J Street uses a pro-terrorist EU bureaucrat to malign Jewish neighborhood Contstruction in a Jewish neighborhood in southern Jerusalem is a part of the villified ‘settlement movement’ according to J Street.Op-ed. Moshe Phillips

https://www.israelnationalnews.com/News/News.aspx/291749

J Street, in a mid-November email appeal, quoted an unnamed “top EU diplomat” in its tirade against an Israeli government call for bids for new homes in a nearly 30 year-old Jerusalem neighborhood, Givat Hamatos, where Ethiopian Jewish and Russian immigrants live.

What’s worse than J Street’s vitriol against the construction of Jewish homes, is that the name of the EU functionary was left off of J Street’s rant, probably intentionally, because he is an anti-Israel extremist who earlier this year gave outright support for terrorists. According to Israel’s Foreign Ministry, he stated that Palestinian Arabs affiliated with blacklisted groups remain eligible to participate in projects funded by the EU.

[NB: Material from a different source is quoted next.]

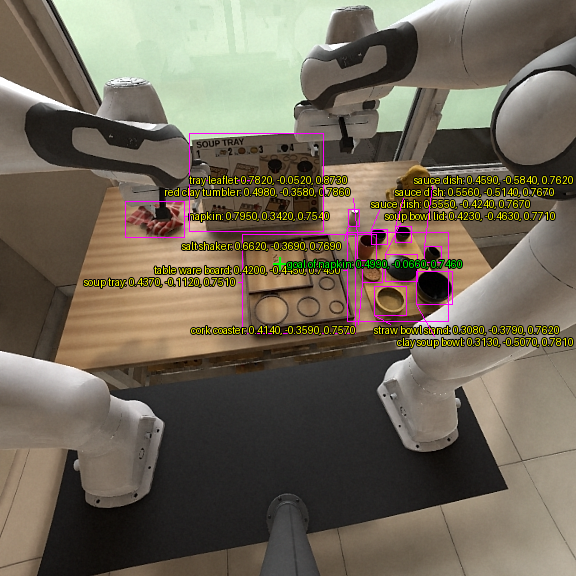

J Street is the controversial Washington, D.C., based Jewish pressure group that, judging by its actions, seems to have been created specifically, and almost exclusively, to lobby for an independent Palestinian state. J Street maintains, as a central theme, that Jews do not have a right to live wherever they choose and must be transferred out of their homes and neighborhoods in wide swaths of Judea-Samaria where Israeli citizens have lived for nearly fifty years.

The EU bureaucrat who opposes Jewish homes in Givat Hamatos in southern Jerusalem, and who was quoted by J Street, is a German named Sven Kühn von Burgsdorff.

 

Von Burgsdorff previously was the head of the EU’s delegation to South Sudan and in a May 8, 2020 JTA article, he was identified as heading the “EU mission to the West Bank and Gaza Strip.”

The Times of Israel news website reported on May 7, 2020 that an Israeli Foreign Ministry official stated that the letter by “von Burgsdorff, constituted a ‘violation of all our agreements with the European Union’.”

 

The Times also reported that explicitly due to von Burgsdorff’s letter, Israeli Foreign Minister Israel Katz harshly rebuked the EU saying “we demand that the EU immediately end all support, financial or otherwise, for any entities that support terrorism whether directly or indirectly.”

 

Debra Shushan, J Street’s Director of Government Affairs, signed the email that was titled “BREAKING: Outrageous steps by Netanyahu to expand settlements.” In the email, J Street made the wild claim that “this week the Netanyahu government announced it will begin the tender process for the major new settlement of Givat Hamatos — a move which a top EU diplomat branded a “de facto annexation attempt.” Construction in Givat Hamatos is part of a deliberate settlement movement strategy to cut off Palestinian neighborhoods of East Jerusalem from the West Bank Palestinian city of Bethlehem.”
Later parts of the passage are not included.